Not proven
Not proven is a
verdict available to a
court in
Scotland. Under
Scots law, a criminal trial may end in one of three verdicts:
guilty,
not guilty, and not proven. A not proven verdict is an acquittal used when the judge or
jury (depending on the kind of trial) does not have enough evidence to convict but still thinks the defendant probably committed the crime.
The not proven verdict is often called the Scottish Verdict or the Scotch Verdict, although in Scotland it is often referred to as the bastard verdict.
The not proven verdict was established in Scottish law by 1728, but scholars dispute its origins. On one account, advanced two hundred years ago by the historians Hume and Arnot, the third and distinctively Scottish verdict was rooted in religious oppression. The Crown persecuted the Covenanters, and popular support for the
Covenanters made it impossible to convict them in a jury trial. To pare the power of the jury, the Scottish judges began restricting the jury's role--no longer would the jury announce whether the defendant was "guilty" or "not guilty"; instead it would decide whether specific factual allegations were "proven" or "not proven"; and the judge would then decide whether to convict. In a famous trial in 1728, the story goes, a defense lawyer persuaded the jury to reassert its ancient right of acquitting, of finding a defendant "not guilty." Jurors continued to use both sets of verdicts, but "proven" fell away because it was redundant to "guilty." Some historians, however, such as Ian Douglas Willock, have rejected the traditional account.
In modern use, the not proven verdict suggests a strong possibility of guilt but not enough evidence to convict. A person receiving a not proven verdict is not fined or imprisoned, and is not subject to
double jeopardy. The real effect of a not proven verdict is stigma for the acquitted person. The verdict can tarnish a person's reputation, as when socialite
Madeleine Smith was charged with murder in nineteenth century Glasgow but acquitted with a not proven verdict.
Some modern commentators have suggested that if a reduction in the number of possible verdicts is desired, it is the 'not guilty' verdict (in the sense of 'innocent') which should be discarded. This is based on the logic that if sufficient evidence exists to convict then 'guilty' is the appropriate verdict. If however insufficient or no evidence exists then the charge against the defendant can not be proved. Therefore the result should be 'not proven'. These are the only two logical and legal conclusions which can be drawn. To declare someone 'innocent' is a moral judgment, not a legal one, and as such is entirely beyond the capacity of a court of law.

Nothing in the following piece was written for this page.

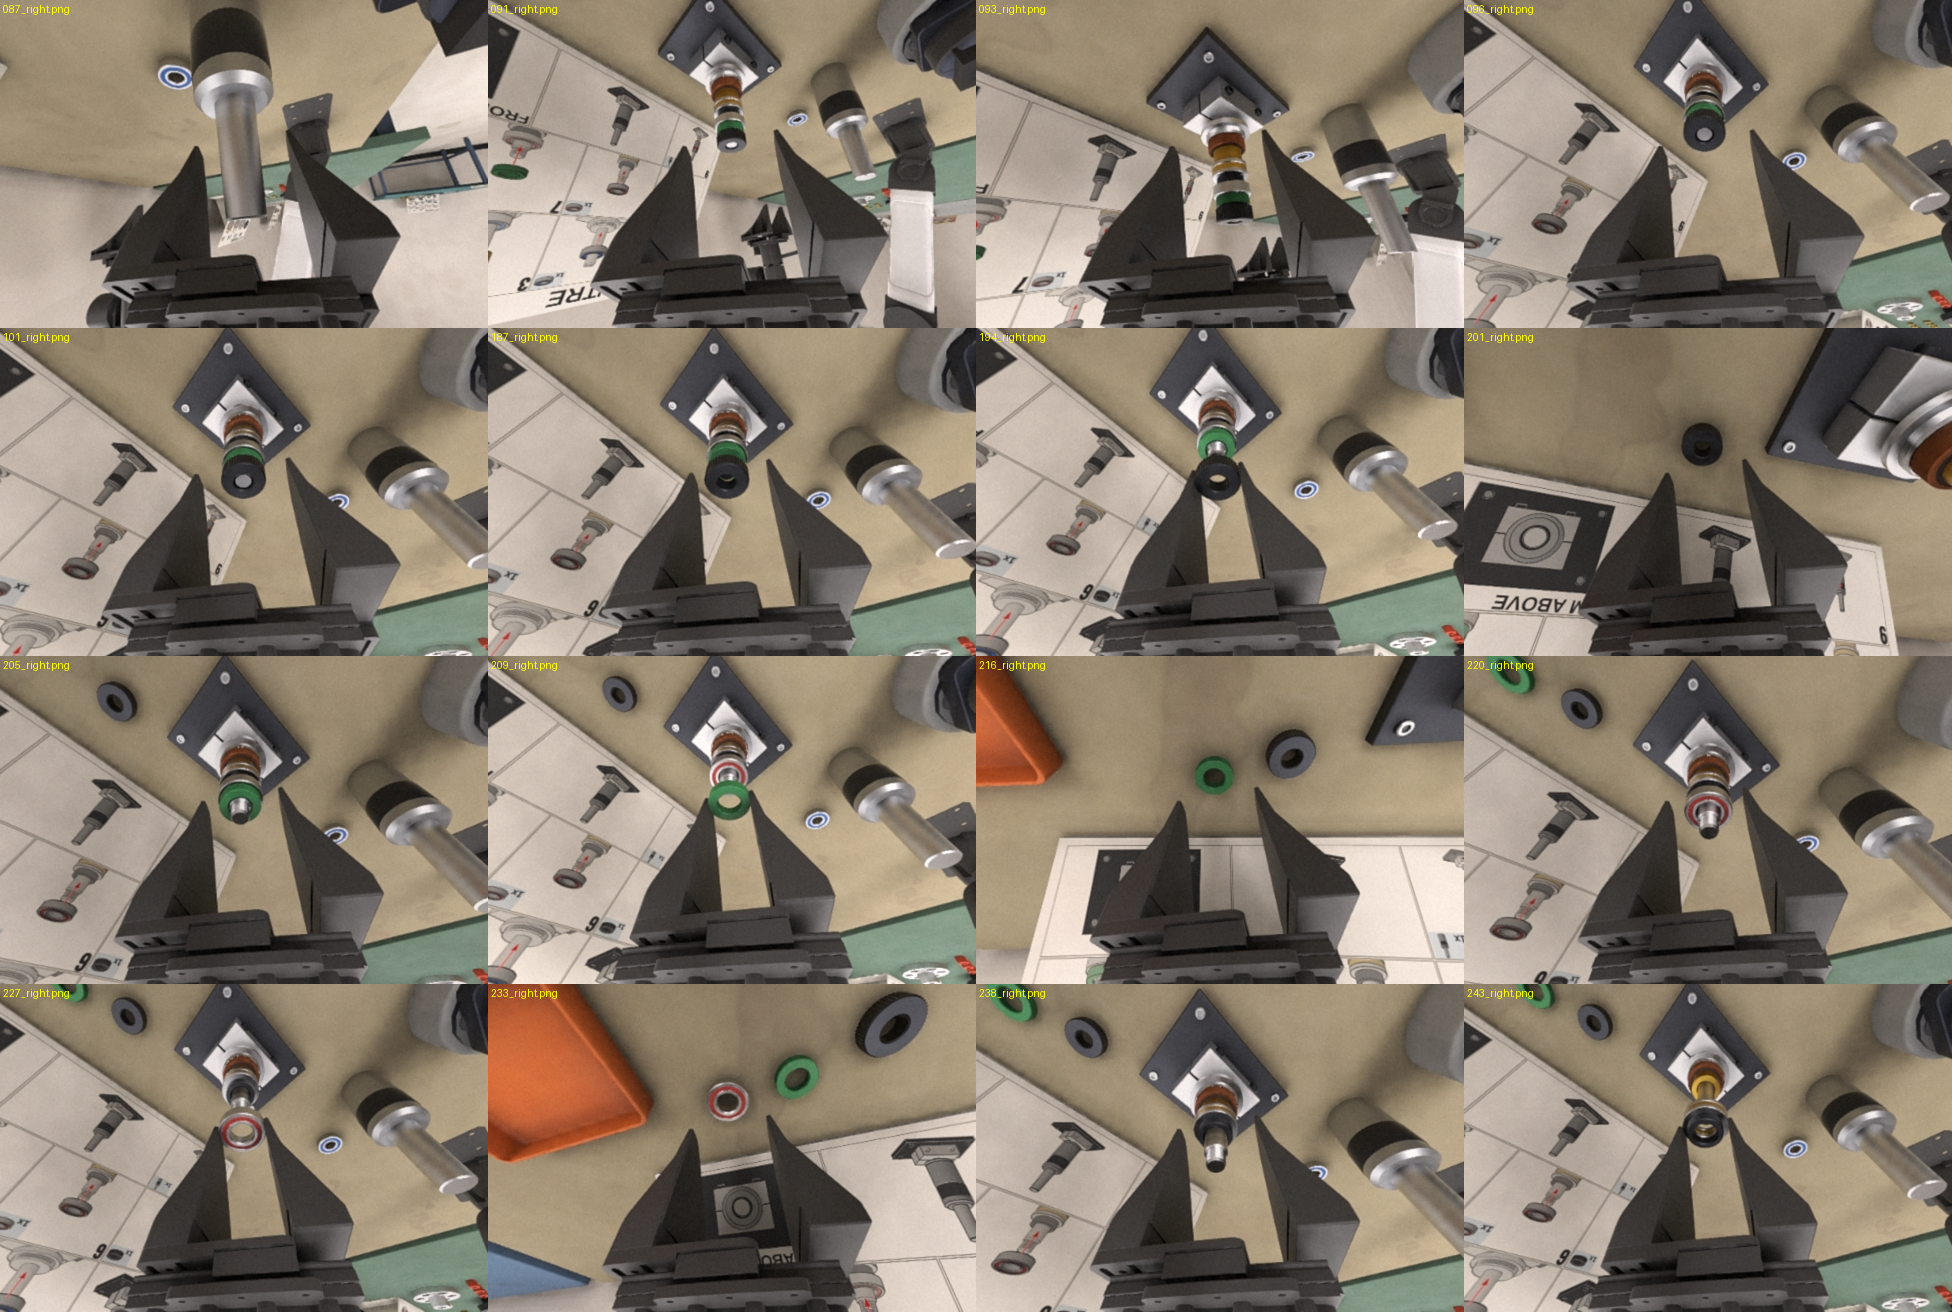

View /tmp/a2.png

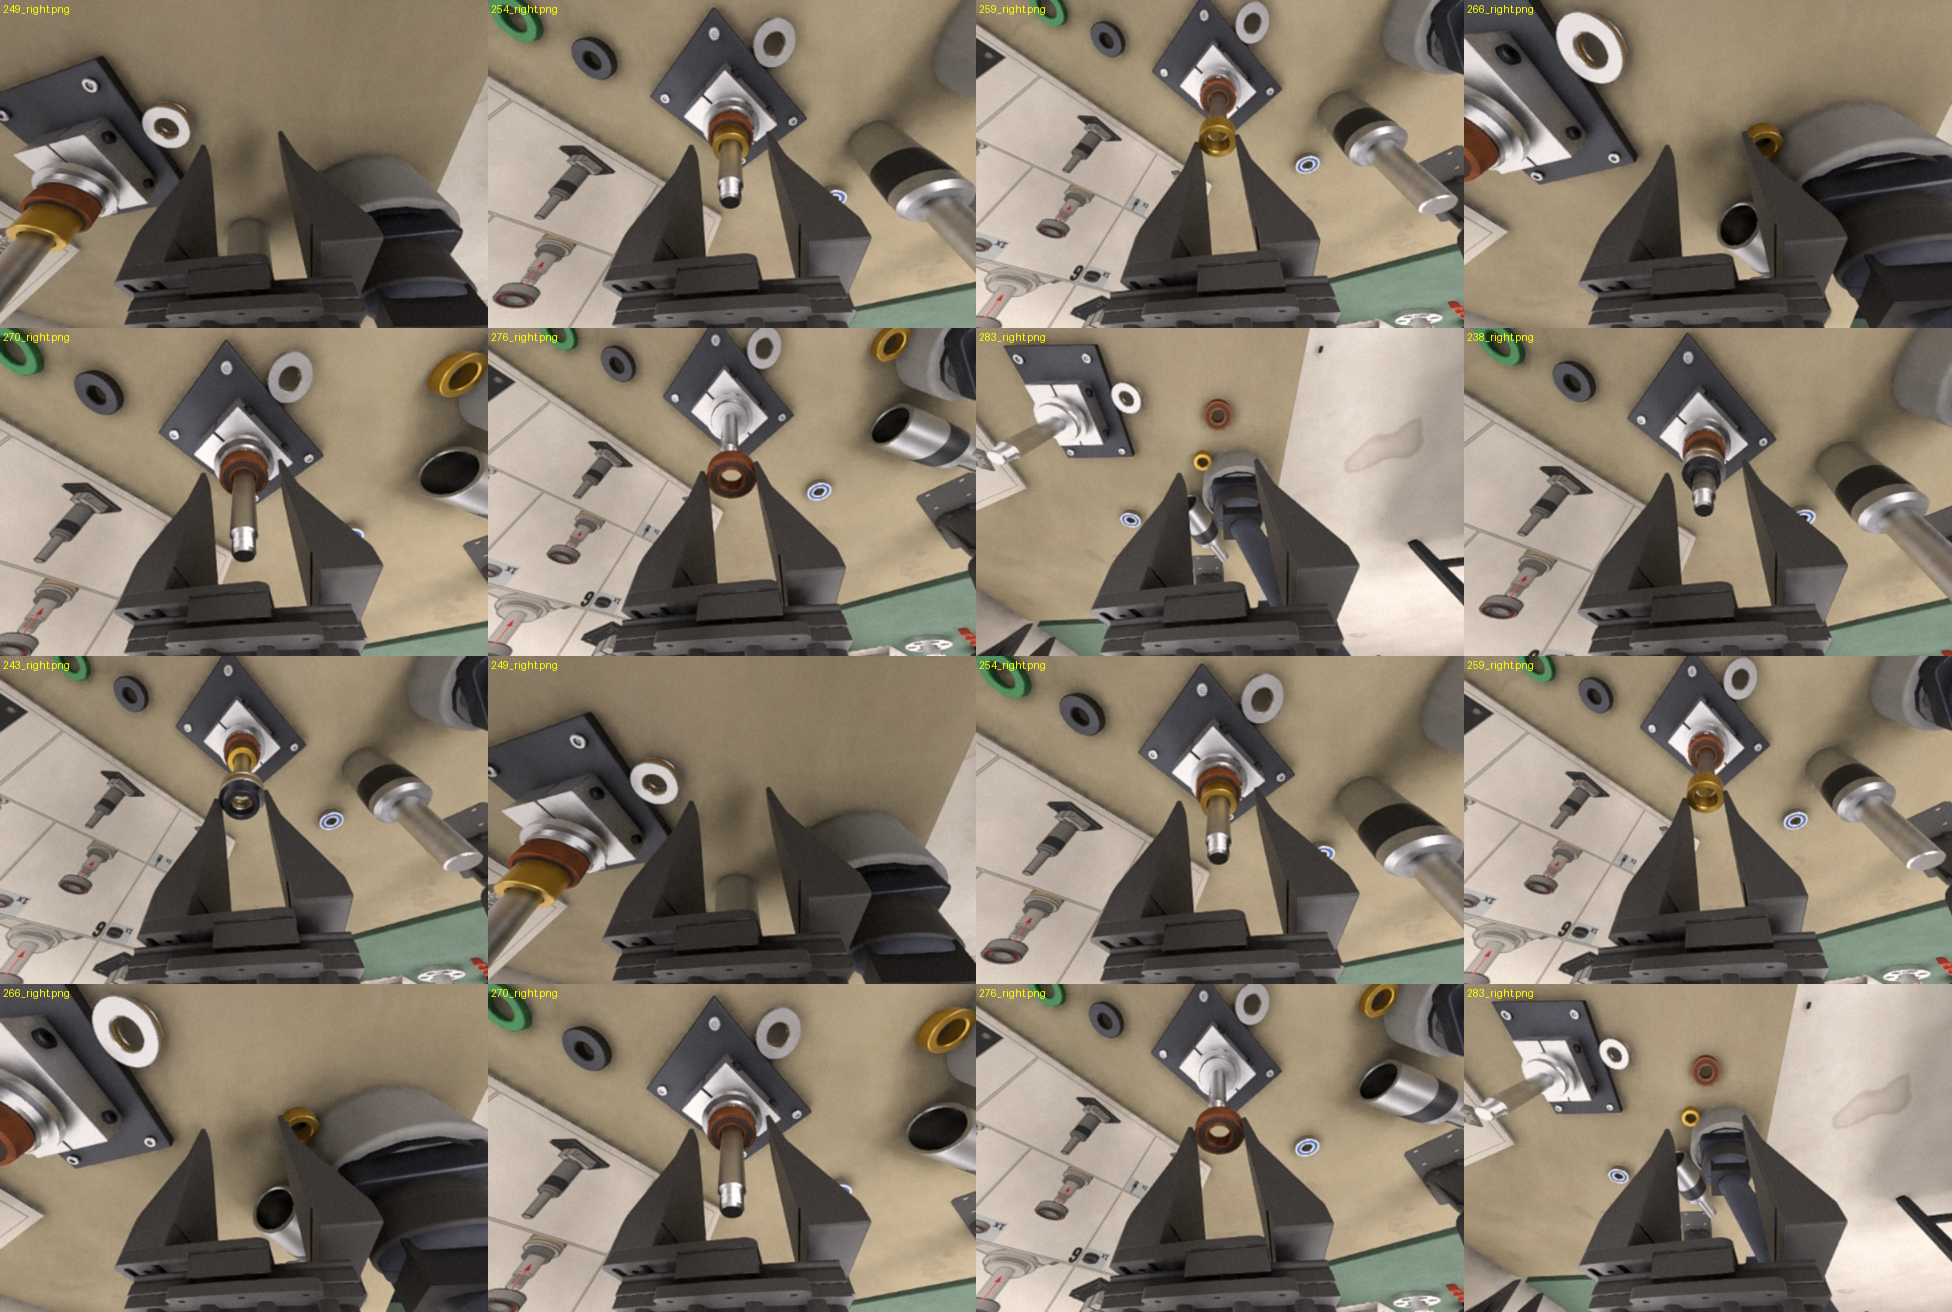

The Scottish verdict has not been permanently adopted outside of its home country, but it was sometimes used in colonial Canada, especially by some judges in southwestern Ontario. Its most famous use outside of Scottish law came when
Senator Arlen Specter tried to vote not proven on an article of
impeachment of Bill Clinton, and when, at the
O. J. Simpson murder trial, various reformers, including Fred Goldman,
Ron Goldman's father, pushed for a change to "not proven" because of what they felt was an incorrect
presumption of innocence on the part of Simpson. [
1] A recent proposal to introduce the not proven verdict into the United States is:
Samuel Bray, Not Proven: Introducing a Third Verdict, 72 U. Chi. L. Rev. 1299 (2005).
The "not proven" verdict has been used in popular writing (as by
Carl Sagan) as a metaphor for the operation of the
scientific method, in which conclusions are never certain, but the most that can be said about a theory is what the
preponderance of the evidence suggests.